Wellington Bezerra, corredor especializado no asfalto, campeão do Circuito Caixa de 2016, tem boas lembranças de suas incursões na montanha. “Para o amador, a corrida em montanha é algo como uma brincadeira. Vai distrair a mente. É aventura, é algo que incrementa sua qualidade de vida, porque o corredor vai percorrer pasto de boi, vai passar por dentro de riacho, vai ouvir barulhos de bichos. É muito gostoso. Acho que é um ramo da corrida que vai pegar”.

Bezerra participou do Sul-Americano de Cajamarca, no Peru, depois de ter se destacado em alguns Campeonatos Brasileiros, em Monteiro Lobato e Santo Antônio do Pinhal (respectivamente, Vale do Paraíba e Serra da Mantiqueira, em São Paulo).

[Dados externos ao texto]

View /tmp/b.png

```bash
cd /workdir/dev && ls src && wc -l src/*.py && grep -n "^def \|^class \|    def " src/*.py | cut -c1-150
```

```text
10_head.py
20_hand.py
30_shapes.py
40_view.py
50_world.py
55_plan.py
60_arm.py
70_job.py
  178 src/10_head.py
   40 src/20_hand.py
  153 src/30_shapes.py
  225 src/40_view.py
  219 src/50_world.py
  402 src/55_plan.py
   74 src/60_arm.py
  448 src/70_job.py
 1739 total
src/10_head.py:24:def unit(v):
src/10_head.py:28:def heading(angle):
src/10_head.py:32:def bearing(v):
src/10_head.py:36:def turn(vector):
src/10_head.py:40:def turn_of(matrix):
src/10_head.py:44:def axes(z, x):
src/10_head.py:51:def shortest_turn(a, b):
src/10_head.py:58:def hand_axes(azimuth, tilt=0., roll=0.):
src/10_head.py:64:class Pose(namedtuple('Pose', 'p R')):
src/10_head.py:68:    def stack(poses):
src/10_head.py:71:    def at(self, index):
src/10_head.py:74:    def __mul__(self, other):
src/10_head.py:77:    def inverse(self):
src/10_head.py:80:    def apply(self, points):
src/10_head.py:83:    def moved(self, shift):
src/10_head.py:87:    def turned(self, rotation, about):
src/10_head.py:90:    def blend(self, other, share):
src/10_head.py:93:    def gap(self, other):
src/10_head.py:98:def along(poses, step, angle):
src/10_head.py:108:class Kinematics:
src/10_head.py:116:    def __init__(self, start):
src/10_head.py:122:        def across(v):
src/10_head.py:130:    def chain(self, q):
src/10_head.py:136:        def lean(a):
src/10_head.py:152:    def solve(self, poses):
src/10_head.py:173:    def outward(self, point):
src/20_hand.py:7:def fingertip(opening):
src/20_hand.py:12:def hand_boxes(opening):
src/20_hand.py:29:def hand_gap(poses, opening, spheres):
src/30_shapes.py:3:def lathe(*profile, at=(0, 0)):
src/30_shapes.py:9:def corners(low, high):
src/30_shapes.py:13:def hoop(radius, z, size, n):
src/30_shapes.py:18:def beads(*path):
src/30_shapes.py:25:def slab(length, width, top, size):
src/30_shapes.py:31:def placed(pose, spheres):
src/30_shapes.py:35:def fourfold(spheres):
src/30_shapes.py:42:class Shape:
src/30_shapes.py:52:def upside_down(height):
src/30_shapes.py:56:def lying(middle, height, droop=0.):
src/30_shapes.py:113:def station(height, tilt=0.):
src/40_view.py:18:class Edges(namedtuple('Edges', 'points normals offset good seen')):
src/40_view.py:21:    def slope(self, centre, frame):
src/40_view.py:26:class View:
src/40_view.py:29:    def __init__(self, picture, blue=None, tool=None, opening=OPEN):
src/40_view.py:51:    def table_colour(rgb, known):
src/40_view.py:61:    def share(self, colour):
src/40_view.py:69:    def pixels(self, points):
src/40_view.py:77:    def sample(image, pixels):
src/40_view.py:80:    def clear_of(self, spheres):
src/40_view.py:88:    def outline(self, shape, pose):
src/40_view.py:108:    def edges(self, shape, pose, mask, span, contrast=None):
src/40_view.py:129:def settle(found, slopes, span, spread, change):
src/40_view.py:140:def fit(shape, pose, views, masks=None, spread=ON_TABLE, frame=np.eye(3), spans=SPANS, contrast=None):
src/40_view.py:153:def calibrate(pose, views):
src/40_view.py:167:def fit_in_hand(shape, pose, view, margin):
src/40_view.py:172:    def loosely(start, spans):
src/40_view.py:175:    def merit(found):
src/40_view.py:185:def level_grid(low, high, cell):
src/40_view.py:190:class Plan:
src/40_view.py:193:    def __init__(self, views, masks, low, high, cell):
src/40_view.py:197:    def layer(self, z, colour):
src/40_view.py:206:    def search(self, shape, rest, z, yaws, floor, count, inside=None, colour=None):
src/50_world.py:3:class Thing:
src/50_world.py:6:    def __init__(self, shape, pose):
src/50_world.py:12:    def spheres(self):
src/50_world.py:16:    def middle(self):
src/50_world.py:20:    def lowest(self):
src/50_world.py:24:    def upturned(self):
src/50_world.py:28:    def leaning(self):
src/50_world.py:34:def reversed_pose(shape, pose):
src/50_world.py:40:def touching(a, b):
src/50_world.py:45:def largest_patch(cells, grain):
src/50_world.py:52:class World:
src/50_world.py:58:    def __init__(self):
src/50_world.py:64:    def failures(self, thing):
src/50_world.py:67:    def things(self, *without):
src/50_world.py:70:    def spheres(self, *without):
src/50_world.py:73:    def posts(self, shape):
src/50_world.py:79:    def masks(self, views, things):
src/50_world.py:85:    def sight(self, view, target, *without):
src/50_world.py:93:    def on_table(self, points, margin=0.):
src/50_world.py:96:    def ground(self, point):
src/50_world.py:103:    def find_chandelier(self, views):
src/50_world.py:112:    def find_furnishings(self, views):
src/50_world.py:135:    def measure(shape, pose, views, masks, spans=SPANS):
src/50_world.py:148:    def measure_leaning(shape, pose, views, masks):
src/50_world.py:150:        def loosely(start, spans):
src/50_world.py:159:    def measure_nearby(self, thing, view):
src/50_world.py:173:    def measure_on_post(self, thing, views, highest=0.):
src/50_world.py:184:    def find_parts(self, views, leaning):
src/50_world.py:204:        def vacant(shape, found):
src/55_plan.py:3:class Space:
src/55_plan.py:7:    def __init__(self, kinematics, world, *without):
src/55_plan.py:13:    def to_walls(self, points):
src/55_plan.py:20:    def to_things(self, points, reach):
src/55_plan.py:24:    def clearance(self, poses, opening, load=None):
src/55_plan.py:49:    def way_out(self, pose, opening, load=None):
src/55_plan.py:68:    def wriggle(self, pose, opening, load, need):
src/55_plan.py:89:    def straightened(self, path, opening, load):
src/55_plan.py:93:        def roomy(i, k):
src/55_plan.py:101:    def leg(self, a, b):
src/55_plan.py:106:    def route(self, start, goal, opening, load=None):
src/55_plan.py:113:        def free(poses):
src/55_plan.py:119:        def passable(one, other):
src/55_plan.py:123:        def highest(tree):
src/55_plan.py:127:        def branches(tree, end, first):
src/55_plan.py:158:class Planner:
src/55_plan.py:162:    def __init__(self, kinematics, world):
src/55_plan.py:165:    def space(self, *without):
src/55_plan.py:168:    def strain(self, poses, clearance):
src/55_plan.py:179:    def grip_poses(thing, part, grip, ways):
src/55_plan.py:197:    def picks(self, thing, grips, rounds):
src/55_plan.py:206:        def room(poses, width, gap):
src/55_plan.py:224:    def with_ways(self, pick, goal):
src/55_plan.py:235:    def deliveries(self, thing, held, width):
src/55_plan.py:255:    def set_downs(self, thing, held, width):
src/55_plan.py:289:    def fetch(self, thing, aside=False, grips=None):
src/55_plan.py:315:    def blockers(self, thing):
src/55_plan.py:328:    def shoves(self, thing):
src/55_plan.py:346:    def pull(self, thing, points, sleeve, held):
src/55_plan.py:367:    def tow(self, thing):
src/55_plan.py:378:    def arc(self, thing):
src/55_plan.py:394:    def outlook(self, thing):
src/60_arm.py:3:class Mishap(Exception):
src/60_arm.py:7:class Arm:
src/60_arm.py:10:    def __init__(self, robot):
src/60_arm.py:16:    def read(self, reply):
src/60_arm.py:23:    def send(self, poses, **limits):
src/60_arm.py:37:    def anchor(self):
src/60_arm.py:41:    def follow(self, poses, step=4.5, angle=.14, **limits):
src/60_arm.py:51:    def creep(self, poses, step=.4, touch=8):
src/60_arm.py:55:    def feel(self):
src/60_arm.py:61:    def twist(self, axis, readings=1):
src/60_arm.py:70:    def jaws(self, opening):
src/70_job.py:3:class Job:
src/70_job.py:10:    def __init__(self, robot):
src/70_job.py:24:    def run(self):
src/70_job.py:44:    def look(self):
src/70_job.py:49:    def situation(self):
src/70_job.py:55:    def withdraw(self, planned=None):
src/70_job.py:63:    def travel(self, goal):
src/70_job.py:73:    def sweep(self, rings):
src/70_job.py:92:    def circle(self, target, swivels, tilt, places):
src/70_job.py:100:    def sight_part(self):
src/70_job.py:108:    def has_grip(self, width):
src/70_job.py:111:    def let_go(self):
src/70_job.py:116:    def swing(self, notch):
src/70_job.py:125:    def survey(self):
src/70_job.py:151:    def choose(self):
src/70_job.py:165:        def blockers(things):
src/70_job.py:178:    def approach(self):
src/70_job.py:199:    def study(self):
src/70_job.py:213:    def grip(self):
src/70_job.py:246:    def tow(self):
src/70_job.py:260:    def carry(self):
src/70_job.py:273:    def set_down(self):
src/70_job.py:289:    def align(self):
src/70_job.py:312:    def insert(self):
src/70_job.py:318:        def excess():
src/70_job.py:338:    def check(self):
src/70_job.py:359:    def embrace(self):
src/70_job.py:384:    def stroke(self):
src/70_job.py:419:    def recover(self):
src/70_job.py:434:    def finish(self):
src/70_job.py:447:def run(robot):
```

Ao encarar os 2750m daquele ponto da Cordilheira Oriental dos Andes, o pernambucano percebeu que o buraco “era mais em cima”. “Não fizemos uma preparação adequada. Chegamos na sexta para competir no domingo, não me adaptei à altitude. Além disso, sou muito alto para correr na montanha. Tenho 1,88m, pernas muito grandes. A alavanca do corpo é difícil, tenho que baixar muito o quadril”.

Como diz Togumi, no entanto, os corredores amadores, aqueles que nunca brigarão pela ponta, são os que mais curtem as montanhas. “Gosto das provas mais longas. Em subidas, trechos mais longos, consigo olhar e apreciar a paisagem. O efeito de terapia não é uma exclusividade da corrida em montanha. A corrida no asfalto também propicia isso. Mas esse bem estar é um bem exclusivamente seu, é particular do corredor. E cada um tem a opção de correr onde se sente melhor”.